9. From the aforesaid discussion, the inevitable conclusions are as follows :
(i) The plaintiff and defendant No. 2 succeeded to the properties of Chandra Dalabehera after his death in 1976 as tenants-in-common;
(ii) the plaintiff had no locus standi to challenge the validity of the deed of gift. However, the deed of gift was not binding on the interest of the plaintiff in the disputed properties;
(iii) The deed of gift had been Validly executed and accepted and the deed of cancellation did not have the effect of nullifying the deed of gift which was already acted upon; and
(iv) The deed of gift is binding to the extent of interest of defendant No. 2, that is to say, half interest in the disputed properties.

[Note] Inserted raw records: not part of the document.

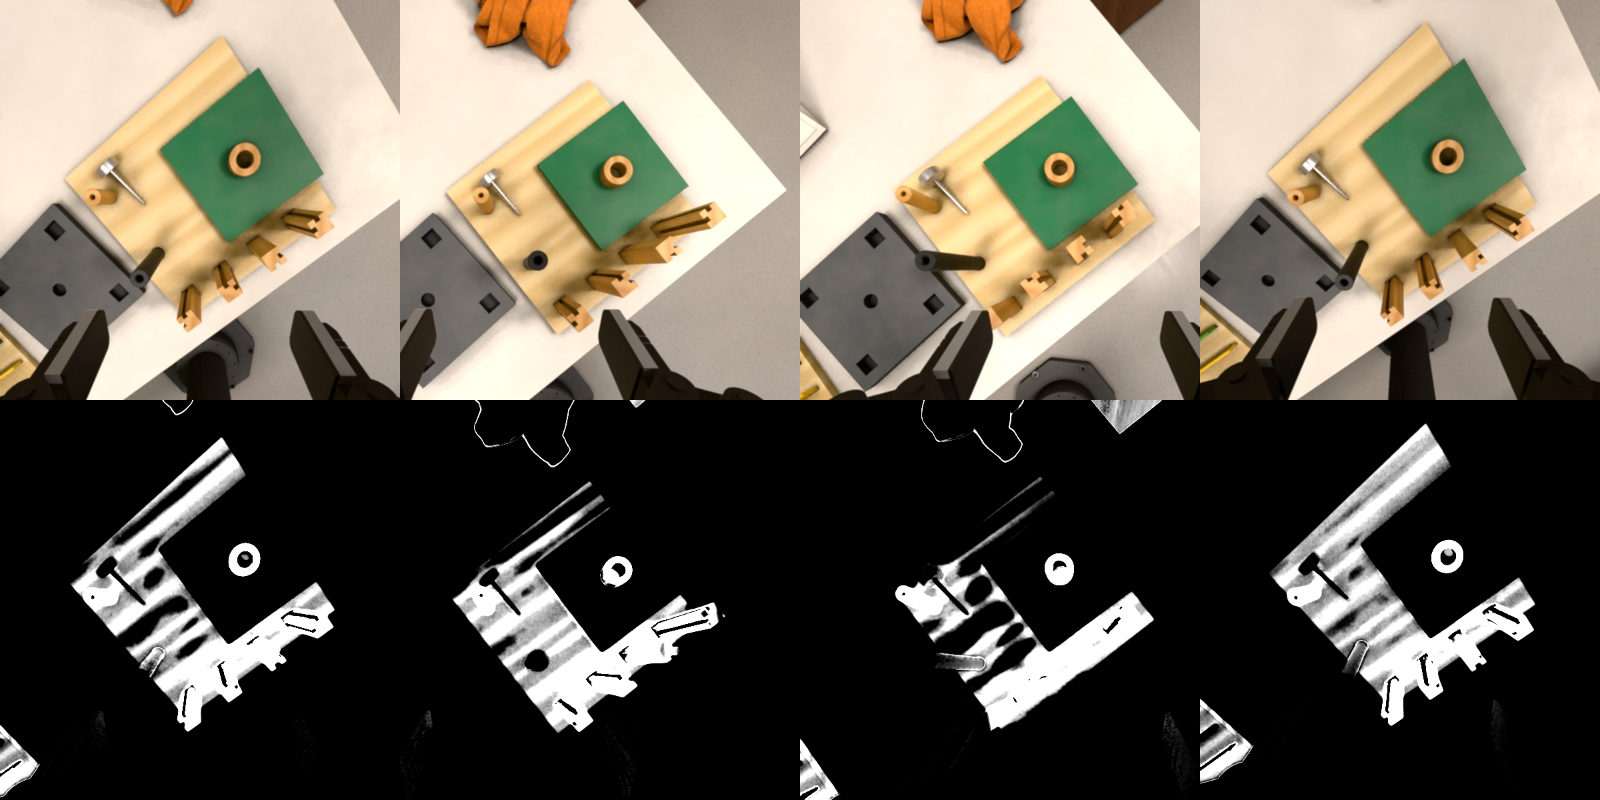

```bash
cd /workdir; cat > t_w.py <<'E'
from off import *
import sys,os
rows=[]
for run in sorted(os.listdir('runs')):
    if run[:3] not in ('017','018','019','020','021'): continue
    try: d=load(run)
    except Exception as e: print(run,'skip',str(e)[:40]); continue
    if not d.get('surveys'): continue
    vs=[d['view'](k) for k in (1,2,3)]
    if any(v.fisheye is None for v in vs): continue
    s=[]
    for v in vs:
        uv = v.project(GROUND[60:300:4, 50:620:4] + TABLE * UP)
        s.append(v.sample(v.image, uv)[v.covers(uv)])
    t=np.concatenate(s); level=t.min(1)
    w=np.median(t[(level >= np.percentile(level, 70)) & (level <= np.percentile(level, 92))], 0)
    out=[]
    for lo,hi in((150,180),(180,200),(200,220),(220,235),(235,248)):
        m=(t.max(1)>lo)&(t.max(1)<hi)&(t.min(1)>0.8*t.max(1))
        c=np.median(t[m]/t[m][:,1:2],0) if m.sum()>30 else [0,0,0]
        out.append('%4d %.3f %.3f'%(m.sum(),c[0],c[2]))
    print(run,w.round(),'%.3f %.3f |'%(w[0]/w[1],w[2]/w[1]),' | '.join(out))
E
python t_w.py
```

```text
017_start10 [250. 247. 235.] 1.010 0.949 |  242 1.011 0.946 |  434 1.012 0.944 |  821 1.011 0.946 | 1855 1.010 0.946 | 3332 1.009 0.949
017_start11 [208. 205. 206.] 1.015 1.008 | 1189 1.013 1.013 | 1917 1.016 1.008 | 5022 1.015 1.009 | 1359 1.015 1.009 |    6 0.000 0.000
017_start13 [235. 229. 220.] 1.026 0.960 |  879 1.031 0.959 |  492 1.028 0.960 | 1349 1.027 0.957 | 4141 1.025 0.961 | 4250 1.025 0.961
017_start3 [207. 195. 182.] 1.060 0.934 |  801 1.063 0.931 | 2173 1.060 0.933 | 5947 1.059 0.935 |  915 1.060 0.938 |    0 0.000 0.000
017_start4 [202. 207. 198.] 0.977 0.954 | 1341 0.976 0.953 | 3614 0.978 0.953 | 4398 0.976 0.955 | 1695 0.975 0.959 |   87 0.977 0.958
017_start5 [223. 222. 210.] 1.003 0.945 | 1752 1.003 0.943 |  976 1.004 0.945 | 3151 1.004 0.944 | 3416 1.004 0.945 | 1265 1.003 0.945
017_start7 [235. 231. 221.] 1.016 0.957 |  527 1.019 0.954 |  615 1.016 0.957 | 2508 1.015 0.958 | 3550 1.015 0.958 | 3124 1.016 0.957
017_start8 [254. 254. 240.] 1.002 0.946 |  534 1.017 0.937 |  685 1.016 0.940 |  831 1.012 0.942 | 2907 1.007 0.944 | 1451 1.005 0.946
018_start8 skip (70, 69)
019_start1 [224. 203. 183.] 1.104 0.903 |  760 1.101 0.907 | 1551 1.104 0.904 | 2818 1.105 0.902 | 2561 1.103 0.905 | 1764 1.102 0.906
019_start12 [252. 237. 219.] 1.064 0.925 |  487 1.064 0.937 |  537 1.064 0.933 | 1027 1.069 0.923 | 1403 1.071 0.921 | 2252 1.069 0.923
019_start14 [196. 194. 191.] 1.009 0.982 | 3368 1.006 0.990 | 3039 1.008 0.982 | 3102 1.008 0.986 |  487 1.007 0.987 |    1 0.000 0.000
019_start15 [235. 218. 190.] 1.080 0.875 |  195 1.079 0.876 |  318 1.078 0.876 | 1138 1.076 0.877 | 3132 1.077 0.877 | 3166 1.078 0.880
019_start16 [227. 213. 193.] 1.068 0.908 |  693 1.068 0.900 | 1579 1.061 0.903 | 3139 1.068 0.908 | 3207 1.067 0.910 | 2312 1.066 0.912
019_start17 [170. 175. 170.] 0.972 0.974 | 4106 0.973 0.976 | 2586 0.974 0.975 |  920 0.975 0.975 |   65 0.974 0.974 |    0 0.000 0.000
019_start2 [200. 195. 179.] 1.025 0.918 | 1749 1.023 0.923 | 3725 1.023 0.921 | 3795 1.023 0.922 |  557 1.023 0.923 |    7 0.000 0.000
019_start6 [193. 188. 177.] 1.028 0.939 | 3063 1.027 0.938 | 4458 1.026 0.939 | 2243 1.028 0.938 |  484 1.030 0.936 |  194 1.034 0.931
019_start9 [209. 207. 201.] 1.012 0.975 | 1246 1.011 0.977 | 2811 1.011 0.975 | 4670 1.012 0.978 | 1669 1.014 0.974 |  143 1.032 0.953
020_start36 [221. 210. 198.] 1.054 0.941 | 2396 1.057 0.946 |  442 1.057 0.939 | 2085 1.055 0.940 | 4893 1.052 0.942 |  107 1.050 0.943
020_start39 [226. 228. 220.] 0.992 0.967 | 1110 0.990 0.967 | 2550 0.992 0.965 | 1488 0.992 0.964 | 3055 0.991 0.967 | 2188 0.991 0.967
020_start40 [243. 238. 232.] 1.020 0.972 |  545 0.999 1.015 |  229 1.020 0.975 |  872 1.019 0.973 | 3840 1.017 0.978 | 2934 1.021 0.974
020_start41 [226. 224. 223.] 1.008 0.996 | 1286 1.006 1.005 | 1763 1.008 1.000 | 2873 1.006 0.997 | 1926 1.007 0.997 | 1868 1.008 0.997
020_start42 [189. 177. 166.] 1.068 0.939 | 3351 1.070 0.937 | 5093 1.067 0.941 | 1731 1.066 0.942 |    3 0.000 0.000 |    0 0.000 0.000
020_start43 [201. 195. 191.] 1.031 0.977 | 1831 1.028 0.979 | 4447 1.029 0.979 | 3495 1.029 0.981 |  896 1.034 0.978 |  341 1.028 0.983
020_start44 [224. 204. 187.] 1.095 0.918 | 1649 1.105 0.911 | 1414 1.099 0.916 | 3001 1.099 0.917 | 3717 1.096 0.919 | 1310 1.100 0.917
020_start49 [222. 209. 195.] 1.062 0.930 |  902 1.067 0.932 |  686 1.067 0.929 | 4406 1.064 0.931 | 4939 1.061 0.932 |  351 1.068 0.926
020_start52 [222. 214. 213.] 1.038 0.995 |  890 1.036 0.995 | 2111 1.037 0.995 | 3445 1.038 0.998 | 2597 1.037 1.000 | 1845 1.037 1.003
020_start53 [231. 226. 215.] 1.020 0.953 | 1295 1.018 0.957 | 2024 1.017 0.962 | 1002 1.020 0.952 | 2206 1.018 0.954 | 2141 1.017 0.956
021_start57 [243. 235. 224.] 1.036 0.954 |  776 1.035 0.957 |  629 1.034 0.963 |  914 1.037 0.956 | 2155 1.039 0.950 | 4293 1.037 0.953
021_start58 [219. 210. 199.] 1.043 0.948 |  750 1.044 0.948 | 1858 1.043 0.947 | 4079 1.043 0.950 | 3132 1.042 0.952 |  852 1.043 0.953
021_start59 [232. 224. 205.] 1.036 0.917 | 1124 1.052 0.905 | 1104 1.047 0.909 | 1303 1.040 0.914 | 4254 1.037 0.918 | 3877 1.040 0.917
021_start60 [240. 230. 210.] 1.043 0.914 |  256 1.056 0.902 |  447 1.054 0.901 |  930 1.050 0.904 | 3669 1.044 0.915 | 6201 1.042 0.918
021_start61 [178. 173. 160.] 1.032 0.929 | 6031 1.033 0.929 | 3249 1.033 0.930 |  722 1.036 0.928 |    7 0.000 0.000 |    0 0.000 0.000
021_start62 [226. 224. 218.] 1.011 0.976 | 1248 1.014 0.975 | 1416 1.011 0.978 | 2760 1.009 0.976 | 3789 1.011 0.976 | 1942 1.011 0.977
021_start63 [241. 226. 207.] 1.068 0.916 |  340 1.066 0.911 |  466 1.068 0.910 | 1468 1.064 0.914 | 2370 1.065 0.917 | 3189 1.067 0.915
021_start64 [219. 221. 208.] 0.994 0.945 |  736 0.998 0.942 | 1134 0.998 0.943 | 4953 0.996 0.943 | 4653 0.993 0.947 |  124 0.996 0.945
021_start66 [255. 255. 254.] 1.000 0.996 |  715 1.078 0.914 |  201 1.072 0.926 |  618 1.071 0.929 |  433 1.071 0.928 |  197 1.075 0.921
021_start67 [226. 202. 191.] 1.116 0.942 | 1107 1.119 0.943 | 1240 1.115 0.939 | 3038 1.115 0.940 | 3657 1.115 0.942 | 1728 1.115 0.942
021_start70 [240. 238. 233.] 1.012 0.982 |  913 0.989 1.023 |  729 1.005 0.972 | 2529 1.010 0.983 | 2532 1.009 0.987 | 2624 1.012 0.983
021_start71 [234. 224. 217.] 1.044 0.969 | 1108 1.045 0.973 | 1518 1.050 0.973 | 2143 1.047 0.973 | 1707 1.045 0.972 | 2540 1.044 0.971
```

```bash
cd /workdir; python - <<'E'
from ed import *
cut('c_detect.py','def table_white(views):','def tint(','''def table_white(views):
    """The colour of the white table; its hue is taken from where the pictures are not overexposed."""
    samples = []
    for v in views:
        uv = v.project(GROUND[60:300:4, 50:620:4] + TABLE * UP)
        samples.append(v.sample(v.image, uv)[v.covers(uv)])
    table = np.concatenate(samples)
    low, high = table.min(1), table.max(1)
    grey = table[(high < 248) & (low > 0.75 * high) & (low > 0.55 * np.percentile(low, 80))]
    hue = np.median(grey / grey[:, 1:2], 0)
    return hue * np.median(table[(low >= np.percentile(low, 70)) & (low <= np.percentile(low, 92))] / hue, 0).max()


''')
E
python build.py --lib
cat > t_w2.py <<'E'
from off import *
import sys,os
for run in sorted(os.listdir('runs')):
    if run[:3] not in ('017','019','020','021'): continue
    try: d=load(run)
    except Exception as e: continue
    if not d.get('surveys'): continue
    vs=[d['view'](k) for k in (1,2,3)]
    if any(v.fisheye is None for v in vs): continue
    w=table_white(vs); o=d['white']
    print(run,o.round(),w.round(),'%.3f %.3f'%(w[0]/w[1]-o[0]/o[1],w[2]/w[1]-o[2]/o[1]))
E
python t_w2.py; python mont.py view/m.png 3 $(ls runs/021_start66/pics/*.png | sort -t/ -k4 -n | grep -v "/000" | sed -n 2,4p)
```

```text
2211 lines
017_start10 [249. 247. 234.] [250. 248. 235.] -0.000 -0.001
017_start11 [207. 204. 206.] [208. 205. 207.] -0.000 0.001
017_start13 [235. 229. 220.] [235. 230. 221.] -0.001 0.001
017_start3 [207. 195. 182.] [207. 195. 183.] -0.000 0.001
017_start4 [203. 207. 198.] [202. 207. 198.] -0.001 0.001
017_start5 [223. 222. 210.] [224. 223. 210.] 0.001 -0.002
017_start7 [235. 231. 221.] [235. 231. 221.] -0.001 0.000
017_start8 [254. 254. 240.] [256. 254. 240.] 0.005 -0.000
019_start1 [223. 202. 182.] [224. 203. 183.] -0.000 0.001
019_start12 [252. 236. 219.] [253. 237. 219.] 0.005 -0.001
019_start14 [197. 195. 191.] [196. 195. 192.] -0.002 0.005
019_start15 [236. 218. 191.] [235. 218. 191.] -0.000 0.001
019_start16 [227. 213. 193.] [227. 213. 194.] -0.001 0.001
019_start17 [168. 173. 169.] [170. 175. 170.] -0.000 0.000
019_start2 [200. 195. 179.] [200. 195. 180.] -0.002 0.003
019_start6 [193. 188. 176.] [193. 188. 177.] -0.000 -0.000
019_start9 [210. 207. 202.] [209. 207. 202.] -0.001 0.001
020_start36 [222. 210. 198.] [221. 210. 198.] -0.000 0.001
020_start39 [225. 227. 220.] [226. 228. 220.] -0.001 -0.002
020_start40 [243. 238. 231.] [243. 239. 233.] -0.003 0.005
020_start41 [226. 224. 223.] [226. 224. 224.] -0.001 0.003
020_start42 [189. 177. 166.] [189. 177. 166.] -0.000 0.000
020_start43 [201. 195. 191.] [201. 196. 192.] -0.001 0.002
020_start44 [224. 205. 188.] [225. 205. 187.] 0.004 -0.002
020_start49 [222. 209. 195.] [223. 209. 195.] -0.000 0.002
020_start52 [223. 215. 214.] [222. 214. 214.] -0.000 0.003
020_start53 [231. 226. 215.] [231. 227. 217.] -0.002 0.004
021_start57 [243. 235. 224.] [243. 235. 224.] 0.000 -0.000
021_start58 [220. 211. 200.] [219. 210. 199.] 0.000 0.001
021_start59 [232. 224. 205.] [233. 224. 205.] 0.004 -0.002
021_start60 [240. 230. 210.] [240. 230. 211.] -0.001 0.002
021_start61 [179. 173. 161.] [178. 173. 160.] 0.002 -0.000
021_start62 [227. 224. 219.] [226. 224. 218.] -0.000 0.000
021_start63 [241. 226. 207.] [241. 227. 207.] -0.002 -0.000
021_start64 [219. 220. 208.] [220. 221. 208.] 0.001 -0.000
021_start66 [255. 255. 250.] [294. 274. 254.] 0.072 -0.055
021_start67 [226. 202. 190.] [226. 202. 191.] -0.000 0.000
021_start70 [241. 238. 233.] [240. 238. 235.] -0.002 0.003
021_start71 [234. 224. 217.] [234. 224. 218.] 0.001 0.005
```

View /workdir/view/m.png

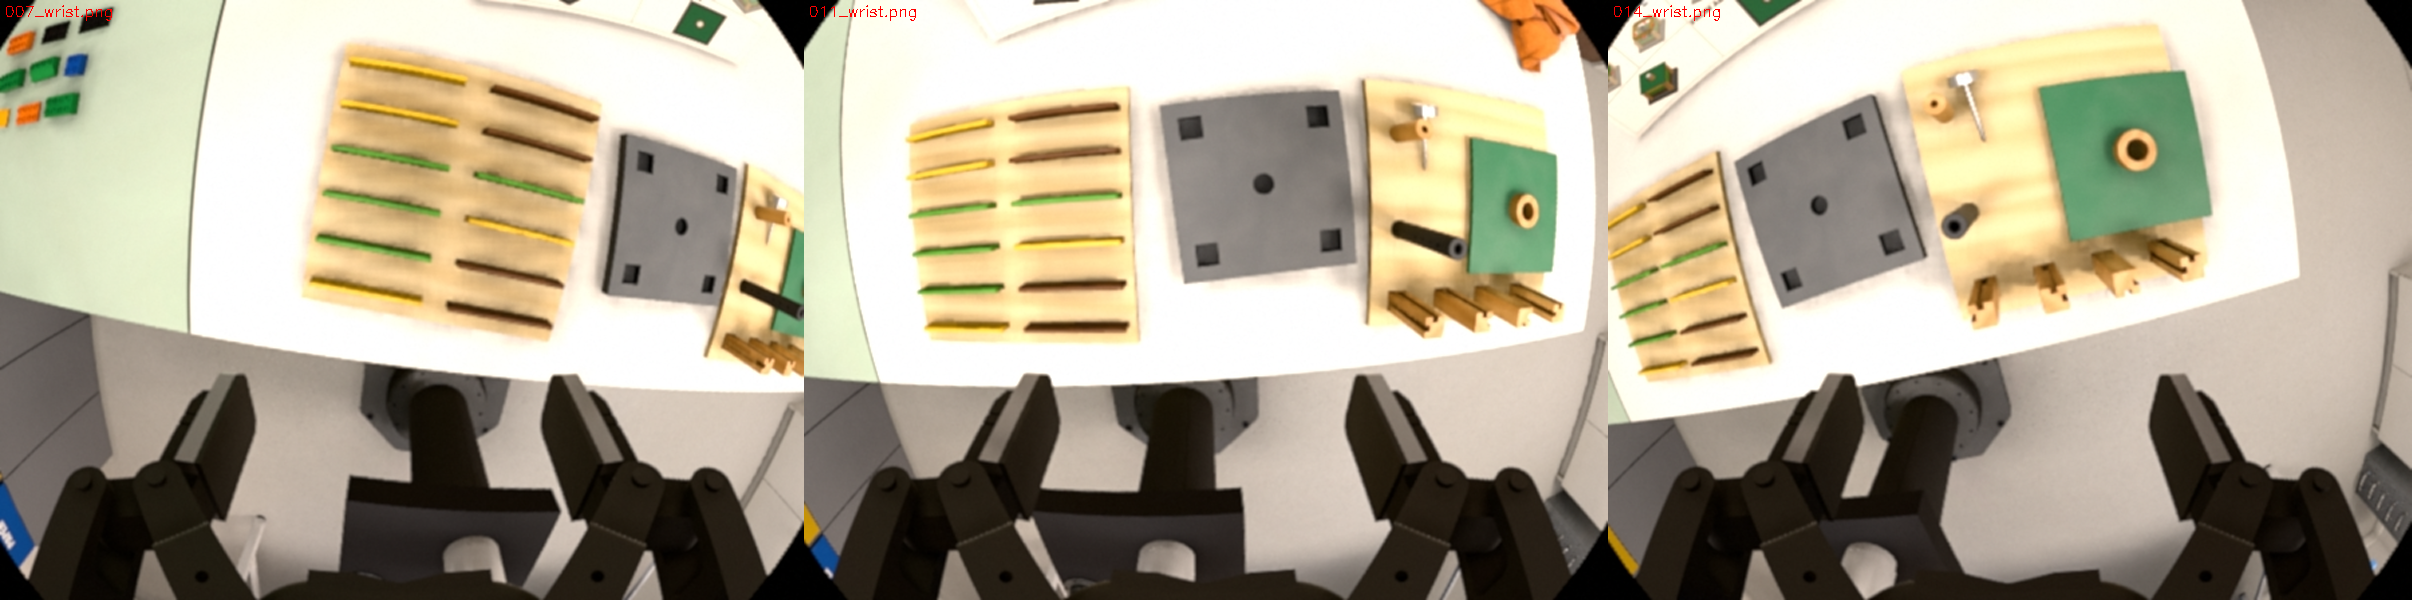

10. During pendency of the appeal, defendant No. 2 has qxpired. In view of the provisions contained in Section 15 of the Hindu Succession Act, it is apparent that the plaintiff is the sole legal representative of defendant in respect of the properties inherited by defendant No. 2 from her husband. Since the deed of gift is found to be binding so far as interest of defendant No. 2 is concerned, the plaintiff is entitled to a decree for declaration of her right over haif of the disputed properties. However, she is not entitled to recover the entire properties and is entitled to recover half of the disputed properties. Since plaintiff and defendant No. 1 are the only persons entitled to remain in possession, in the interest of justice, it is necessary to mould the relief and pass a preliminary decree for partition. The plaintiff is entitled to get possession of half of the disputed properties. Such a course is adopted keeping in view the principle enunciated in the decision of this Court reported in 7977 (1) CWR 121 (Bui Sahuani and Ors. v. Seshadev Sahu and others).
11. In the result, the first appeal is allowed in part and the decree of the trial Court is modified. Preliminary decree for partition is passed declaring half interest of plaintiff and half interest of defendant No. 1 in the properties which are the subject-matter of the gift deed. There will be no order as to costs in any of the Courts.